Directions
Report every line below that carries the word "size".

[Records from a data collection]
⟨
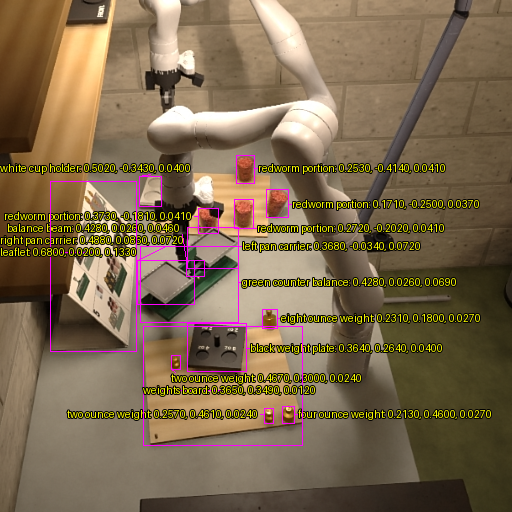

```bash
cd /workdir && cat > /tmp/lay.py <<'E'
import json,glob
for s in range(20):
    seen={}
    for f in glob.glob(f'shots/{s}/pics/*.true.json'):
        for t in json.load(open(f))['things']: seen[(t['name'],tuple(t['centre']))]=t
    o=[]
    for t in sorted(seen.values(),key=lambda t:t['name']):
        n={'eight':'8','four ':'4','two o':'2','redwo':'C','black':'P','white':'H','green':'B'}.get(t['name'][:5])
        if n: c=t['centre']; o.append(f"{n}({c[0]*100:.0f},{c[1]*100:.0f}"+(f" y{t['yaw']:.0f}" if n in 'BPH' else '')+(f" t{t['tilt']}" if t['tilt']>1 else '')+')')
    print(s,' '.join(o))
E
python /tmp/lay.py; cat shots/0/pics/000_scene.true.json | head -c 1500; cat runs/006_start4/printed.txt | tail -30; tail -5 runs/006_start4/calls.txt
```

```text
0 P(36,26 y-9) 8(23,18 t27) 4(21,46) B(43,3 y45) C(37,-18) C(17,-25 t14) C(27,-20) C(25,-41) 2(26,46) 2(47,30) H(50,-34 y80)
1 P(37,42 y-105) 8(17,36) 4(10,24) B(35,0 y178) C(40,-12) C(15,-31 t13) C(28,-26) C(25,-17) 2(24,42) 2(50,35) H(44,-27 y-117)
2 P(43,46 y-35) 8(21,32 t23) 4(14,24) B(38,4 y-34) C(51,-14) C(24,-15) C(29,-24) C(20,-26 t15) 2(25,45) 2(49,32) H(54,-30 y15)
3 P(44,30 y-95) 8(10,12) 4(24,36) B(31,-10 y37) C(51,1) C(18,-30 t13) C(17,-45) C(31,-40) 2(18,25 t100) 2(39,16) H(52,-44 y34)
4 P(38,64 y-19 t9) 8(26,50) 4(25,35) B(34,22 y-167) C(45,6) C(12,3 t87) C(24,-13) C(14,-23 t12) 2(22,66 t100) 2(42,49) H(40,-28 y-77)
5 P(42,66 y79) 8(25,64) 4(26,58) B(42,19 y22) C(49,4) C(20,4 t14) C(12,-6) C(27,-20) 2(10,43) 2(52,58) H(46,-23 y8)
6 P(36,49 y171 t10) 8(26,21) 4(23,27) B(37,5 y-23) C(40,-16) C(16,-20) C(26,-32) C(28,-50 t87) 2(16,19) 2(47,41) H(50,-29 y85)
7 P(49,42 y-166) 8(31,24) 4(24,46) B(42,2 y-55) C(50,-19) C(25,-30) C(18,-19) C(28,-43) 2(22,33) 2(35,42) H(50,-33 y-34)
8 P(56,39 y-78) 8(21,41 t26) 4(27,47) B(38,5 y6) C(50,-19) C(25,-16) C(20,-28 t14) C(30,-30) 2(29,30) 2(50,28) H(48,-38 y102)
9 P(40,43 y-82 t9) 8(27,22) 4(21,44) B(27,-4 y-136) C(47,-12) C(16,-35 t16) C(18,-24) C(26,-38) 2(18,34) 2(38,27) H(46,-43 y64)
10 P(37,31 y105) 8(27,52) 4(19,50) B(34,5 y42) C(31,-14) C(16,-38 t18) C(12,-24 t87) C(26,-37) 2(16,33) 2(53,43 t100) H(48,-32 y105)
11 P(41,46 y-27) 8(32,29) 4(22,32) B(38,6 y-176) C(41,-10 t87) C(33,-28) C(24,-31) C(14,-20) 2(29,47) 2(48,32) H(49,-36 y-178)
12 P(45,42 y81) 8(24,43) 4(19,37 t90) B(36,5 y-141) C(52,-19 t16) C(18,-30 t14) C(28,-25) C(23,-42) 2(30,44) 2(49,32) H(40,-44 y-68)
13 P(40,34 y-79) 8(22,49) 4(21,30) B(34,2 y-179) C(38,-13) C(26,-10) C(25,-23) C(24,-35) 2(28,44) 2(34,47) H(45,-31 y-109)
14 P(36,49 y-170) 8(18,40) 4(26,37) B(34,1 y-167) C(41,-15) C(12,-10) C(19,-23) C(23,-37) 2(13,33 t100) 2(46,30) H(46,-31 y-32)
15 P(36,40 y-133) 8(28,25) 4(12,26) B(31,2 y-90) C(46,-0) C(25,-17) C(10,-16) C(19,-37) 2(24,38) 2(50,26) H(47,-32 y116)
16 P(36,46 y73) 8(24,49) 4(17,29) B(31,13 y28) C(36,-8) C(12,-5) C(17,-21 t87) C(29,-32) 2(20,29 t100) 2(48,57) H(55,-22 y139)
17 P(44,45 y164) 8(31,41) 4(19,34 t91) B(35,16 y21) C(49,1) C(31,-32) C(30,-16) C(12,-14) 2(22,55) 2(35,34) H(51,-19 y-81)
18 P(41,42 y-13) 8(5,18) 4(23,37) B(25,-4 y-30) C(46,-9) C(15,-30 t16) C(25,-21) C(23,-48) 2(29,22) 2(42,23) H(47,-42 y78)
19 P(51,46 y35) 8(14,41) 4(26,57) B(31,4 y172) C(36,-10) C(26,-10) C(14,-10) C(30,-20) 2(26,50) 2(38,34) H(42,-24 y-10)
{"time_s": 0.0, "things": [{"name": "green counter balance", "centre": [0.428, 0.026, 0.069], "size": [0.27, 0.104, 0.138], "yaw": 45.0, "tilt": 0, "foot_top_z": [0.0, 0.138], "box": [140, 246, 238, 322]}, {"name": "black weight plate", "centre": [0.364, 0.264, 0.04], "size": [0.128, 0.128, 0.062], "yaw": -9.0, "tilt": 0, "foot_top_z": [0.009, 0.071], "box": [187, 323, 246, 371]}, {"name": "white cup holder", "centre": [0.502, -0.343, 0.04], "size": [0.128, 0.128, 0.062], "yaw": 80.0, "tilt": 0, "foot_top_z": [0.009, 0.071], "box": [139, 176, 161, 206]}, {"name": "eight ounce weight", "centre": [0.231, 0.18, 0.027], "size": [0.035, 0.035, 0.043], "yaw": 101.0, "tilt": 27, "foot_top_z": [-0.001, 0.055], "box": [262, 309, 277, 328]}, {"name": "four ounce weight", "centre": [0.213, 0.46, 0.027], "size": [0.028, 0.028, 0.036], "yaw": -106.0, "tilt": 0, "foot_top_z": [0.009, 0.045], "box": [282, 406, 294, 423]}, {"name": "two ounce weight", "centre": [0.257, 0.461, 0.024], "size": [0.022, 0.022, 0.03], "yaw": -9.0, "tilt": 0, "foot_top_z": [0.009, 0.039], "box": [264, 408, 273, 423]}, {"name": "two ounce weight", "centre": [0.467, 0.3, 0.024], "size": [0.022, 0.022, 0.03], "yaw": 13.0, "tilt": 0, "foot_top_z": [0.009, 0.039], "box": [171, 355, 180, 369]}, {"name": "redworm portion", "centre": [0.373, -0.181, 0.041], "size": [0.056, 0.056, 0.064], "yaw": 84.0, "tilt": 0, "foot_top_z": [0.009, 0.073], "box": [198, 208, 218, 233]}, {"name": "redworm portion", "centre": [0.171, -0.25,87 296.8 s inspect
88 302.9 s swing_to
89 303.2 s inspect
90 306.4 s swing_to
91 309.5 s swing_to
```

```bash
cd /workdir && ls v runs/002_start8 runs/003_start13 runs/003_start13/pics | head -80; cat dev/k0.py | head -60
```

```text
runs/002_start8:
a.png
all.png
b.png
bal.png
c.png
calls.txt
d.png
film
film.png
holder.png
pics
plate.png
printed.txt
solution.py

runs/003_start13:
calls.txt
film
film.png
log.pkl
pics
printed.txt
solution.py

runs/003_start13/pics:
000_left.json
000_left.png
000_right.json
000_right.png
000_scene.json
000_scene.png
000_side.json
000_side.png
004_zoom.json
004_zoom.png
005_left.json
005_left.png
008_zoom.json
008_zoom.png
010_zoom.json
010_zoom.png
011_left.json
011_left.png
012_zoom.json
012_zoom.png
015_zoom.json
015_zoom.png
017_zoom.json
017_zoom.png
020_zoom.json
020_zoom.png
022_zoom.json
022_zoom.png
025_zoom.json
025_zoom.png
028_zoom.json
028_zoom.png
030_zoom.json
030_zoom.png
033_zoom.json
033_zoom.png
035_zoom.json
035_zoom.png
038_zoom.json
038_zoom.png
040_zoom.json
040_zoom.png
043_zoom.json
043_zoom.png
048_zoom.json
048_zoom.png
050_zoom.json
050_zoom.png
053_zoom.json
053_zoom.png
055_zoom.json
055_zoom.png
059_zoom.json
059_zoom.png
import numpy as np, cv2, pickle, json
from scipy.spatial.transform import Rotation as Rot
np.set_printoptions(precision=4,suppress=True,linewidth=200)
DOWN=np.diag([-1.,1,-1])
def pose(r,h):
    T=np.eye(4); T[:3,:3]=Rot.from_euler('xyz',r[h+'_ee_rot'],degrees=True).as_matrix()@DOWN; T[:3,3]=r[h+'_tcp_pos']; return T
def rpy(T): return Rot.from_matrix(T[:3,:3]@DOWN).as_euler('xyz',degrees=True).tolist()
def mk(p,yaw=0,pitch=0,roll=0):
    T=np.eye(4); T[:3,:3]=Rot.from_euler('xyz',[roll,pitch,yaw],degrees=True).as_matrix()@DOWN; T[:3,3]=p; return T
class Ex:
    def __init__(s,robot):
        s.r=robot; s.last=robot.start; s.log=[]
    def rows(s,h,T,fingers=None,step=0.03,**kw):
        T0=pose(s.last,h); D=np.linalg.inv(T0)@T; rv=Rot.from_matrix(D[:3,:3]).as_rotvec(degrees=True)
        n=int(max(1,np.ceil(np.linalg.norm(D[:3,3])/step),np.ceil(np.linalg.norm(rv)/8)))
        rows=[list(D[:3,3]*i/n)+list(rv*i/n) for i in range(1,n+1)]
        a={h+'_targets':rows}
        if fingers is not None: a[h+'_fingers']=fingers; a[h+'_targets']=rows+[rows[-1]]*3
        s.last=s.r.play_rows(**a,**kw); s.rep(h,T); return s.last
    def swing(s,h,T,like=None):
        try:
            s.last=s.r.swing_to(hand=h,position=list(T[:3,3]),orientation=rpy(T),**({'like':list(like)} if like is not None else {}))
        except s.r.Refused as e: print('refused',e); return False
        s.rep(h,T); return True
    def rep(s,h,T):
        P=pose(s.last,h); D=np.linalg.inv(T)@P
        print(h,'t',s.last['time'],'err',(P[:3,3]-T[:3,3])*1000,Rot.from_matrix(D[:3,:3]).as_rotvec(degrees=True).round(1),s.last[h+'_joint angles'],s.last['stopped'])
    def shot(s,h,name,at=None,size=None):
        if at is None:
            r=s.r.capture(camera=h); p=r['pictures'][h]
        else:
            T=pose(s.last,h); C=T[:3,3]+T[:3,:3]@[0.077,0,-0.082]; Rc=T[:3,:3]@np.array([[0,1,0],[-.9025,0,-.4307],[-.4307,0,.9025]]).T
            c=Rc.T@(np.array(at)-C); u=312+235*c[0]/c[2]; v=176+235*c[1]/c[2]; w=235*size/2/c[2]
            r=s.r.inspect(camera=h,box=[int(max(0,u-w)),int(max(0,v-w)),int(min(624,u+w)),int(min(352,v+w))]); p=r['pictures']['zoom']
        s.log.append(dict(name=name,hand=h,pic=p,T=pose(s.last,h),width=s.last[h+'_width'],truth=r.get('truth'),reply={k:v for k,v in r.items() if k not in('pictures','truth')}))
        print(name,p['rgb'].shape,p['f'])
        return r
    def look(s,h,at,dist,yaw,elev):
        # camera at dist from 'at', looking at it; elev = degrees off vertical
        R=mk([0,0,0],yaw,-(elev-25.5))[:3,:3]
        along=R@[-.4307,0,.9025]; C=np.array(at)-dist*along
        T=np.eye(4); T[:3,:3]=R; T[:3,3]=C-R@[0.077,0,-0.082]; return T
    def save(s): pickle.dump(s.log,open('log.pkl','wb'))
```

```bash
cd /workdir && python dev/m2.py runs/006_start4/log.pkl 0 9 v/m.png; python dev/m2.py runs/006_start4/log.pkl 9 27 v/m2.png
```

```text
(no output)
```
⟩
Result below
{"time_s": 0.0, "things": [{"name": "green counter balance", "centre": [0.428, 0.026, 0.069], "size": [0.27, 0.104, 0.138], "yaw": 45.0, "tilt": 0, "foot_top_z": [0.0, 0.138], "box": [140, 246, 238, 322]}, {"name": "black weight plate", "centre": [0.364, 0.264, 0.04], "size": [0.128, 0.128, 0.062], "yaw": -9.0, "tilt": 0, "foot_top_z": [0.009, 0.071], "box": [187, 323, 246, 371]}, {"name": "white cup holder", "centre": [0.502, -0.343, 0.04], "size": [0.128, 0.128, 0.062], "yaw": 80.0, "tilt": 0, "foot_top_z": [0.009, 0.071], "box": [139, 176, 161, 206]}, {"name": "eight ounce weight", "centre": [0.231, 0.18, 0.027], "size": [0.035, 0.035, 0.043], "yaw": 101.0, "tilt": 27, "foot_top_z": [-0.001, 0.055], "box": [262, 309, 277, 328]}, {"name": "four ounce weight", "centre": [0.213, 0.46, 0.027], "size": [0.028, 0.028, 0.036], "yaw": -106.0, "tilt": 0, "foot_top_z": [0.009, 0.045], "box": [282, 406, 294, 423]}, {"name": "two ounce weight", "centre": [0.257, 0.461, 0.024], "size": [0.022, 0.022, 0.03], "yaw": -9.0, "tilt": 0, "foot_top_z": [0.009, 0.039], "box": [264, 408, 273, 423]}, {"name": "two ounce weight", "centre": [0.467, 0.3, 0.024], "size": [0.022, 0.022, 0.03], "yaw": 13.0, "tilt": 0, "foot_top_z": [0.009, 0.039], "box": [171, 355, 180, 369]}, {"name": "redworm portion", "centre": [0.373, -0.181, 0.041], "size": [0.056, 0.056, 0.064], "yaw": 84.0, "tilt": 0, "foot_top_z": [0.009, 0.073], "box": [198, 208, 218, 233]}, {"name": "redworm portion", "centre": [0.171, -0.25,87 296.8 s inspect
    def shot(s,h,name,at=None,size=None):
            c=Rc.T@(np.array(at)-C); u=312+235*c[0]/c[2]; v=176+235*c[1]/c[2]; w=235*size/2/c[2]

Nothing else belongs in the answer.